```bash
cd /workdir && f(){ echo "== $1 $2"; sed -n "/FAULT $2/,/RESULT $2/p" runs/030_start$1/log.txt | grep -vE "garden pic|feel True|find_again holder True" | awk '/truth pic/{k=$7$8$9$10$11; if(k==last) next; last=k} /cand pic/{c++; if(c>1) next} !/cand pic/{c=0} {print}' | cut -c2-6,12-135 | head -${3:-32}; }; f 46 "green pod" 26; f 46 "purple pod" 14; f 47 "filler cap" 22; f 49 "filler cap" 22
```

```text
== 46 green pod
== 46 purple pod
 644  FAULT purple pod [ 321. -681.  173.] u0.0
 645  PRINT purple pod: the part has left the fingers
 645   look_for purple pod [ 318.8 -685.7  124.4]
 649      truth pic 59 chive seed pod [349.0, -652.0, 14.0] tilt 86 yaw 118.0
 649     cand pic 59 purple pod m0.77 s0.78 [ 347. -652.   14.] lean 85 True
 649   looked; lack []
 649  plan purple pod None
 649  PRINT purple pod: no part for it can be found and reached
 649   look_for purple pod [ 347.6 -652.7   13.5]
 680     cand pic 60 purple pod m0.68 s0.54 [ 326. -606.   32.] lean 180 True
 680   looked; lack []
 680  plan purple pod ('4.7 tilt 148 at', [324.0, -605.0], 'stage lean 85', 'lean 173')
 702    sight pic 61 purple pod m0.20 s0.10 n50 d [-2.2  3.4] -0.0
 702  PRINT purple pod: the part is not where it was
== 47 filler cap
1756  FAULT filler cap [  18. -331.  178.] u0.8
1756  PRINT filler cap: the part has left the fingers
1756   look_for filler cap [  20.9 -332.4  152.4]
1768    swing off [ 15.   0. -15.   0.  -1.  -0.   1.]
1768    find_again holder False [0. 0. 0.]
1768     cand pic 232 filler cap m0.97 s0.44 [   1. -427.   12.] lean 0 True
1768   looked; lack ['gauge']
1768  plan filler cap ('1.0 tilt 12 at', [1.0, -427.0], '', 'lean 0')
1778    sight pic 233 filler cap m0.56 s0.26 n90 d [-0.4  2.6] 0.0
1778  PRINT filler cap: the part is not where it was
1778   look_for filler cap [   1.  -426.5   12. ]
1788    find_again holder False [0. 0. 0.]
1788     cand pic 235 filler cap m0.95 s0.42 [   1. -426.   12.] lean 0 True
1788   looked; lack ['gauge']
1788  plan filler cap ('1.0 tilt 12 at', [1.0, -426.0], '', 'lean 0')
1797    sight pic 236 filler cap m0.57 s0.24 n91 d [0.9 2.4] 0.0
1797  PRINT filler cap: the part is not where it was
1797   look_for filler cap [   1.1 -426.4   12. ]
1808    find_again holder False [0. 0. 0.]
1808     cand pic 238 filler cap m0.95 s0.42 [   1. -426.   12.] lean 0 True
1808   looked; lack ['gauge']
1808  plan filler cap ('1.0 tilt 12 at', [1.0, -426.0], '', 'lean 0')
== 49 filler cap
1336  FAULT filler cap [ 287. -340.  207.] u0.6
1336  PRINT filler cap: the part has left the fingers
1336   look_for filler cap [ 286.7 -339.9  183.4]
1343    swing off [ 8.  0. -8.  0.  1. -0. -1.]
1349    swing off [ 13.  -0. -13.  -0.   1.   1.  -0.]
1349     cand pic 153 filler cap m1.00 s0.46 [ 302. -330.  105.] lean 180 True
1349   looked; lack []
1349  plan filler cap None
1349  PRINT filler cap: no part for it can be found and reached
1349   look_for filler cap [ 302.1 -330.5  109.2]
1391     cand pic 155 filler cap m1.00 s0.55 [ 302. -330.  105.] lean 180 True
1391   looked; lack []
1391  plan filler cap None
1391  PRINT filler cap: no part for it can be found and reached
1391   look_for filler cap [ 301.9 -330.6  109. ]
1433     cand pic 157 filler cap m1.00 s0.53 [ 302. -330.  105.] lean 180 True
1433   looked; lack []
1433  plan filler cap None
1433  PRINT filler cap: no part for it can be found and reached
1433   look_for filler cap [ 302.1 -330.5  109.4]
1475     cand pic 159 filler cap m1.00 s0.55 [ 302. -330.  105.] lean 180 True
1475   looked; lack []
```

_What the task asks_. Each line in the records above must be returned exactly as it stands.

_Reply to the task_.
```bash
cd /workdir && f(){ echo "== $1 $2"; sed -n "/FAULT $2/,/RESULT $2/p" runs/030_start$1/log.txt | grep -vE "garden pic|feel True|find_again holder True" | awk '/truth pic/{k=$7$8$9$10$11; if(k==last) next; last=k} /cand pic/{c++; if(c>1) next} !/cand pic/{c=0} {print}' | cut -c2-6,12-135 | head -${3:-32}; }; f 46 "green pod" 26; f 46 "purple pod" 14; f 47 "filler cap" 22; f 49 "filler cap" 22
```

```text
== 46 green pod
== 46 purple pod
 644  FAULT purple pod [ 321. -681.  173.] u0.0
 645  PRINT purple pod: the part has left the fingers
 645   look_for purple pod [ 318.8 -685.7  124.4]
 649      truth pic 59 chive seed pod [349.0, -652.0, 14.0] tilt 86 yaw 118.0
 649     cand pic 59 purple pod m0.77 s0.78 [ 347. -652.   14.] lean 85 True
 649   looked; lack []
 649  plan purple pod None
 649  PRINT purple pod: no part for it can be found and reached
 649   look_for purple pod [ 347.6 -652.7   13.5]
 680     cand pic 60 purple pod m0.68 s0.54 [ 326. -606.   32.] lean 180 True
 680   looked; lack []
 680  plan purple pod ('4.7 tilt 148 at', [324.0, -605.0], 'stage lean 85', 'lean 173')
 702    sight pic 61 purple pod m0.20 s0.10 n50 d [-2.2  3.4] -0.0
 702  PRINT purple pod: the part is not where it was
== 47 filler cap
1756  FAULT filler cap [  18. -331.  178.] u0.8
1756  PRINT filler cap: the part has left the fingers
1756   look_for filler cap [  20.9 -332.4  152.4]
1768    swing off [ 15.   0. -15.   0.  -1.  -0.   1.]
1768    find_again holder False [0. 0. 0.]
1768     cand pic 232 filler cap m0.97 s0.44 [   1. -427.   12.] lean 0 True
1768   looked; lack ['gauge']
1768  plan filler cap ('1.0 tilt 12 at', [1.0, -427.0], '', 'lean 0')
1778    sight pic 233 filler cap m0.56 s0.26 n90 d [-0.4  2.6] 0.0
1778  PRINT filler cap: the part is not where it was
1778   look_for filler cap [   1.  -426.5   12. ]
1788    find_again holder False [0. 0. 0.]
1788     cand pic 235 filler cap m0.95 s0.42 [   1. -426.   12.] lean 0 True
1788   looked; lack ['gauge']
1788  plan filler cap ('1.0 tilt 12 at', [1.0, -426.0], '', 'lean 0')
1797    sight pic 236 filler cap m0.57 s0.24 n91 d [0.9 2.4] 0.0
1797  PRINT filler cap: the part is not where it was
1797   look_for filler cap [   1.1 -426.4   12. ]
1808    find_again holder False [0. 0. 0.]
1808     cand pic 238 filler cap m0.95 s0.42 [   1. -426.   12.] lean 0 True
1808   looked; lack ['gauge']
1808  plan filler cap ('1.0 tilt 12 at', [1.0, -426.0], '', 'lean 0')
== 49 filler cap
1336  FAULT filler cap [ 287. -340.  207.] u0.6
1336  PRINT filler cap: the part has left the fingers
1336   look_for filler cap [ 286.7 -339.9  183.4]
1343    swing off [ 8.  0. -8.  0.  1. -0. -1.]
1349    swing off [ 13.  -0. -13.  -0.   1.   1.  -0.]
1349     cand pic 153 filler cap m1.00 s0.46 [ 302. -330.  105.] lean 180 True
1349   looked; lack []
1349  plan filler cap None
1349  PRINT filler cap: no part for it can be found and reached
1349   look_for filler cap [ 302.1 -330.5  109.2]
1391     cand pic 155 filler cap m1.00 s0.55 [ 302. -330.  105.] lean 180 True
1391   looked; lack []
1391  plan filler cap None
1391  PRINT filler cap: no part for it can be found and reached
1391   look_for filler cap [ 301.9 -330.6  109. ]
1433     cand pic 157 filler cap m1.00 s0.53 [ 302. -330.  105.] lean 180 True
1433   looked; lack []
1433  plan filler cap None
1433  PRINT filler cap: no part for it can be found and reached
1433   look_for filler cap [ 302.1 -330.5  109.4]
1475     cand pic 159 filler cap m1.00 s0.55 [ 302. -330.  105.] lean 180 True
1475   looked; lack []
```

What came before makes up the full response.